La hipótesis es demasiado audaz como para no evaluarla en detalle. Amor sin escalas pretende situarse en una posición (evidentemente) crítica respecto a la vileza moral de lo que expone. Sin embargo, ¿qué nos dicen sus imágenes? ¿Cómo filma Jason Reitman a los trabajadores despedidos por Bingham? Pues mediante unos brevísimos testimonios a cámara en los que, en pocos segundos, cada trabajador expresa su sorpresa, indignación o resignación ante la mala noticia. El único trabajador que merece un trato deferente (algo más que unos pocos segundos de metraje) es aquel al que da vida el actor J.K. Simmons. Lo que acontece merece el calificativo de asombroso: este hombre, abatido por la noticia de su despido, es consolado por Bingham mediante la simple apelación a su secreta y frustrada vocación de chef gastronómico. Todo el dolor de una familia aniquilada financieramente se solventa mediante un improbable reciclaje profesional. Sí, en defensa de la película, puede argumentarse que, desde un principio, se expone con claridad la crudeza de los métodos utilizados por Bingham, aun así es innegable que la secuencia persigue exaltar las cualidades “humanitarias” del protagonista. No en vano, el personaje de Simmons abandona la escena con una de las inconfundibles, resignadas y tranquilizadoras semi sonrisas que tan bien sabe esbozar este excelente actor. En mi opinión, estamos ante la ejecución cinematográfica de un crimen: desde el primer momento, la película hace suyos los miserables mecanismos del despido por video-conferencia, reduciendo a los trabajadores (y su sufrimiento) a la condición de espectros prescindibles, fantasmas que transitan por la película sin dejar huella en la narración. Puede que sea una operación inconsciente, pero las imágenes del film hablan con una locuacidad formal incontestable.

A esta preocupante certeza, cabe sumarle otra sospecha, que atañe al personaje de Clooney y que remite a una pérfida doble operación: moral e ideológica.

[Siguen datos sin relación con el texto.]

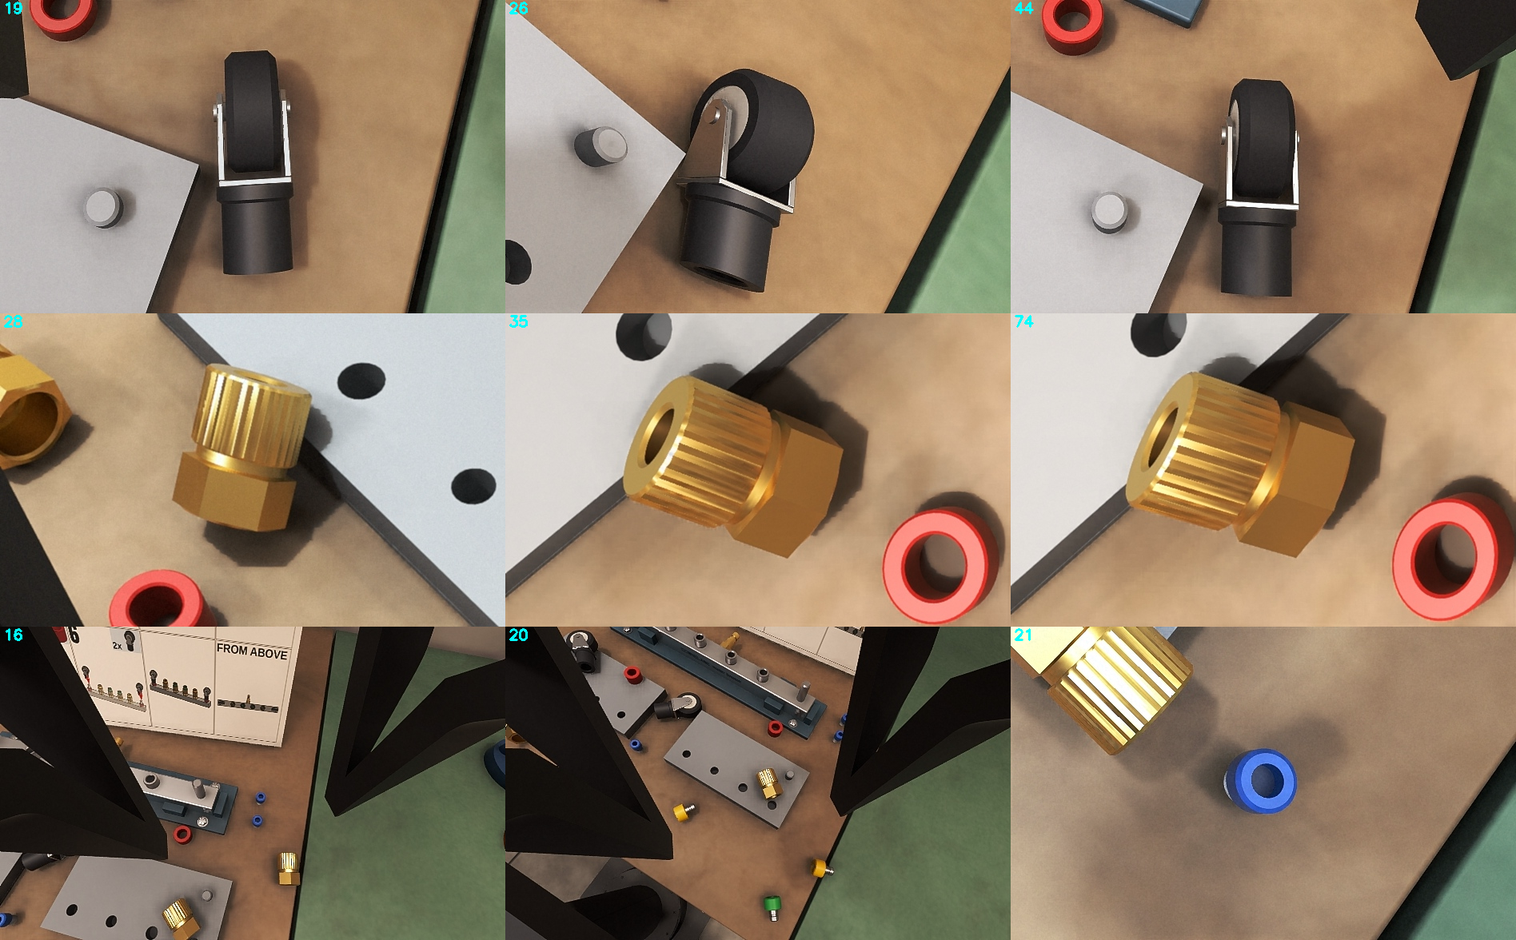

Por una parte, el moralismo de Reitman se desata por completo en la parte final del film, cuando Bingham toma consciencia de sus "fallos" en una subtrama familiar (la boda de la hermana) de un esquematismo alarmante, y es finalmente castigado mediante una flagrante trampa narrativa (en mi opinión, es literalmente imposible ver venir la resolución del romance del protagonista). Aunque lo peor no es esto, sino otra idea que se va tejiendo paulatinamente en el trasfondo ideológico del film: la progresiva recolocación de Clooney como sostén moral de la película, una vez que un mal “mayor” (encarnado por la ambiciosa jovencita) aparece en escena.

Poco a poco, vamos conociendo la fragilidad de la fachada tras la que se esconde el protagonista, cuestión desplegada gracias a uno de los trucos más agotados del manual de guionista de Hollywood: la crisis que sufre Bingham en su labor como motivational speaker (comparen los previsibles y civilizados discursos de Clooney con las salvajes y mordaces diatribas del Tom Cruise de Magnolia o el Alec Baldwin de El precio de la ambición / Glengarry Glen Ross… no hay color). Pues bien, una vez ya se nos ha obligado a compadecer al pobrecito Clooney, un hombre subido a la ola de la explotación del mal ajeno, Amor sin escalas remata su argucia final: convencernos de que, en el contexto de la crisis económica actual, no existen los culpables: todos somos víctimas. ¿Pero es realmente así? ¿Son equivalentes el sufrimiento de Clooney/Bingham, recompensado con la empatía que muestra hacia él Reitman, y el de los trabajadores condenados al desempleo, reducidos por el director a la condición de anecdóticos bustos parlantes?